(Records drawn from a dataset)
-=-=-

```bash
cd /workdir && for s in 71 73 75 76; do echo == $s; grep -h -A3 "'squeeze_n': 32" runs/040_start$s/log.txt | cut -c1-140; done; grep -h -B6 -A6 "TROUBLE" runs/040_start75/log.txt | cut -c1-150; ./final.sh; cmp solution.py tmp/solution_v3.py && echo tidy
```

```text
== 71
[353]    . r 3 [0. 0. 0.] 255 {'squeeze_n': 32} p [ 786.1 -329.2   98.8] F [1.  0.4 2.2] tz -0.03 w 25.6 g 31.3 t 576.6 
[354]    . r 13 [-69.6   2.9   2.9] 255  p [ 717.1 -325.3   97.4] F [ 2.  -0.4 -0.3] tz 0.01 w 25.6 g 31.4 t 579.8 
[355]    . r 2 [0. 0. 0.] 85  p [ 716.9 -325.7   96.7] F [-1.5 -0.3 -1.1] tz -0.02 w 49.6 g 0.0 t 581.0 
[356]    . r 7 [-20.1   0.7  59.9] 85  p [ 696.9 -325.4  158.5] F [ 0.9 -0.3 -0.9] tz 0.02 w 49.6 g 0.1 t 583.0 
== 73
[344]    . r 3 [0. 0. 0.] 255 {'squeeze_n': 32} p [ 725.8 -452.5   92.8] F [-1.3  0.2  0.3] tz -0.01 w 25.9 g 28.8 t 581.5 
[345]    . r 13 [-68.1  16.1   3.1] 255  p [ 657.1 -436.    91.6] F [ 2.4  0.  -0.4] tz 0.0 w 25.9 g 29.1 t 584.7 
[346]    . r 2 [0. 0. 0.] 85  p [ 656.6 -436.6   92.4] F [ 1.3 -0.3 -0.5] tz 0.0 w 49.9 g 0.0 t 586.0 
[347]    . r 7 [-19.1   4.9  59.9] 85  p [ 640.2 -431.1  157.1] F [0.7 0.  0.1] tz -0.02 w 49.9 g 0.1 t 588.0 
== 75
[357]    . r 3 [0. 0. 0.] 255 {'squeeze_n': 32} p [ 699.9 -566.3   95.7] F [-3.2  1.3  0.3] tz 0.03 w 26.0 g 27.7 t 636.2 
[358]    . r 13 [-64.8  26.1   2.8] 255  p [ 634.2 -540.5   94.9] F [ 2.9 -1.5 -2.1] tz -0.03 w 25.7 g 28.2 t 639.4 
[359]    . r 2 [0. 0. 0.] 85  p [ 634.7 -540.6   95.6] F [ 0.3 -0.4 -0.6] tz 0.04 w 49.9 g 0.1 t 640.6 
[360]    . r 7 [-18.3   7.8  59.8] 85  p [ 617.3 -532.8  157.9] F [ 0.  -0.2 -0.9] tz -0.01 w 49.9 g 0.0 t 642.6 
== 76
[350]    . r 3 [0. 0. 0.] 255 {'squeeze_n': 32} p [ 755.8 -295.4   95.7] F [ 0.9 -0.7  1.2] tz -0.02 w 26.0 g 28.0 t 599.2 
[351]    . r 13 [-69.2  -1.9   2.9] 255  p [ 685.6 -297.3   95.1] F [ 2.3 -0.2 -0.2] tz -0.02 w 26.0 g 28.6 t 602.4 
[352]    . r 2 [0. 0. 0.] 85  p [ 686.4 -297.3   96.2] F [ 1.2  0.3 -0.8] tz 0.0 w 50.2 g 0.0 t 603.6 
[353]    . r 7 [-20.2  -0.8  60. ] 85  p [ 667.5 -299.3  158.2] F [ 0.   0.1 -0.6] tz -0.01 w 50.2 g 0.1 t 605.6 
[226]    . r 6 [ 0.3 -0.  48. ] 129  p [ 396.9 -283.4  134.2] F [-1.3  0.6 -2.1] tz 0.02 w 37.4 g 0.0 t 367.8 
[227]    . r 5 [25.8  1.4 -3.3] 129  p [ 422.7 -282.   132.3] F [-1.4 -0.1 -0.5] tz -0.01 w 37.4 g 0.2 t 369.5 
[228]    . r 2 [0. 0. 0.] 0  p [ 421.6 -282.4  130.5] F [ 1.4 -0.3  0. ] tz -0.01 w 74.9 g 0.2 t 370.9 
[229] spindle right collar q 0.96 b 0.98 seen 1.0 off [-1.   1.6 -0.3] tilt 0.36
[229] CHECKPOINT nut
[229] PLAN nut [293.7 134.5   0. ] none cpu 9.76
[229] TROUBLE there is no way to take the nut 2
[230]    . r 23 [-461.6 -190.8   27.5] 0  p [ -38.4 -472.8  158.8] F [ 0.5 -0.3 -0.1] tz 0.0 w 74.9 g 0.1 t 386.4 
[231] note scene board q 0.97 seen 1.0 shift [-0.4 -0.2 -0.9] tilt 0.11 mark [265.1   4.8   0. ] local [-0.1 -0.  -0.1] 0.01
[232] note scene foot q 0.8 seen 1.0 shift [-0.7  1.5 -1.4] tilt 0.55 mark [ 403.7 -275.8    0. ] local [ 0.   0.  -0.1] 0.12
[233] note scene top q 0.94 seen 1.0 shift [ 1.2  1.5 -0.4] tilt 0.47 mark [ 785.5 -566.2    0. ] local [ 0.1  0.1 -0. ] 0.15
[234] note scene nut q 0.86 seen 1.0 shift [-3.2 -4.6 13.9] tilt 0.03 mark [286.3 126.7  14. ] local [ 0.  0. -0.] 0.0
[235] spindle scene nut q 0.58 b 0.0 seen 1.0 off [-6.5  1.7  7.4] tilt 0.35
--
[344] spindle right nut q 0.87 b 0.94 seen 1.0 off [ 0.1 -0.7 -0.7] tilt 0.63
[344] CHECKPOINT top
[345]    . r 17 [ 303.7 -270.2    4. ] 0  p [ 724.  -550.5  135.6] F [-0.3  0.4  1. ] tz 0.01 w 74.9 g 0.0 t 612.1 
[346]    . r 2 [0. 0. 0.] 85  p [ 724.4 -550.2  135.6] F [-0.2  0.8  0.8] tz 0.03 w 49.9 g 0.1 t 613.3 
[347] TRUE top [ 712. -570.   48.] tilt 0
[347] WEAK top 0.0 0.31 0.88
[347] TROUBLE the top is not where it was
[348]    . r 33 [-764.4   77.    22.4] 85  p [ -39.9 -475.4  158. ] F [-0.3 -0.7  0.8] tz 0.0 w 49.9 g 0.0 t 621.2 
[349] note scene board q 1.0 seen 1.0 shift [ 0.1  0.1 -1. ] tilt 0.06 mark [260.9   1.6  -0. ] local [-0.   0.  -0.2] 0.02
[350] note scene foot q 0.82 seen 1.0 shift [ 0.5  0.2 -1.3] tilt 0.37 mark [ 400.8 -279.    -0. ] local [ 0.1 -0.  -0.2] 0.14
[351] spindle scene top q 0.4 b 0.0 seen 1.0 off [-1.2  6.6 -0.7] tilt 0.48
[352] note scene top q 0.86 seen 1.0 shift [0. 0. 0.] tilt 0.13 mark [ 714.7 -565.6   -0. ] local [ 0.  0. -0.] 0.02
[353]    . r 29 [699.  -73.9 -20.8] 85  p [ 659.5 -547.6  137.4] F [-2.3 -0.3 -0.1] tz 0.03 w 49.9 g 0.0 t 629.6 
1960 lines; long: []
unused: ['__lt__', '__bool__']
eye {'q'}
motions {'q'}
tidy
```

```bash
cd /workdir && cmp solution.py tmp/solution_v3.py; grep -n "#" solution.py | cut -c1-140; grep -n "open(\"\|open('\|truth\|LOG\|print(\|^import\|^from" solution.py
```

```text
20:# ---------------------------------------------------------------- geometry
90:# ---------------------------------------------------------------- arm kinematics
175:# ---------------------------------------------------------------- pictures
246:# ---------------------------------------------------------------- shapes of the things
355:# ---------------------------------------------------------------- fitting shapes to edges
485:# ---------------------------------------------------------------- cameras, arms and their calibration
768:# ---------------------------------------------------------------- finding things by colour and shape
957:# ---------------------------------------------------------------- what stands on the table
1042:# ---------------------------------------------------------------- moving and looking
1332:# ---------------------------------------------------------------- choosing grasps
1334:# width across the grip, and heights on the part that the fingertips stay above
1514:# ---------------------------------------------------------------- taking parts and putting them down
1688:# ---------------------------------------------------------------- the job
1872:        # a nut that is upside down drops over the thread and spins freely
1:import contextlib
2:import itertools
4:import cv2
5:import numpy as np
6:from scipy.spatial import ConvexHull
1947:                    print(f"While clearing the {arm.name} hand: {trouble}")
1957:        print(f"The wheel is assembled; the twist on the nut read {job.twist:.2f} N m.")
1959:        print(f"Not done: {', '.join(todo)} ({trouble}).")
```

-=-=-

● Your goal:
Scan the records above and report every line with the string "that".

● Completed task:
1334:# width across the grip, and heights on the part that the fingertips stay above
1872:        # a nut that is upside down drops over the thread and spins freely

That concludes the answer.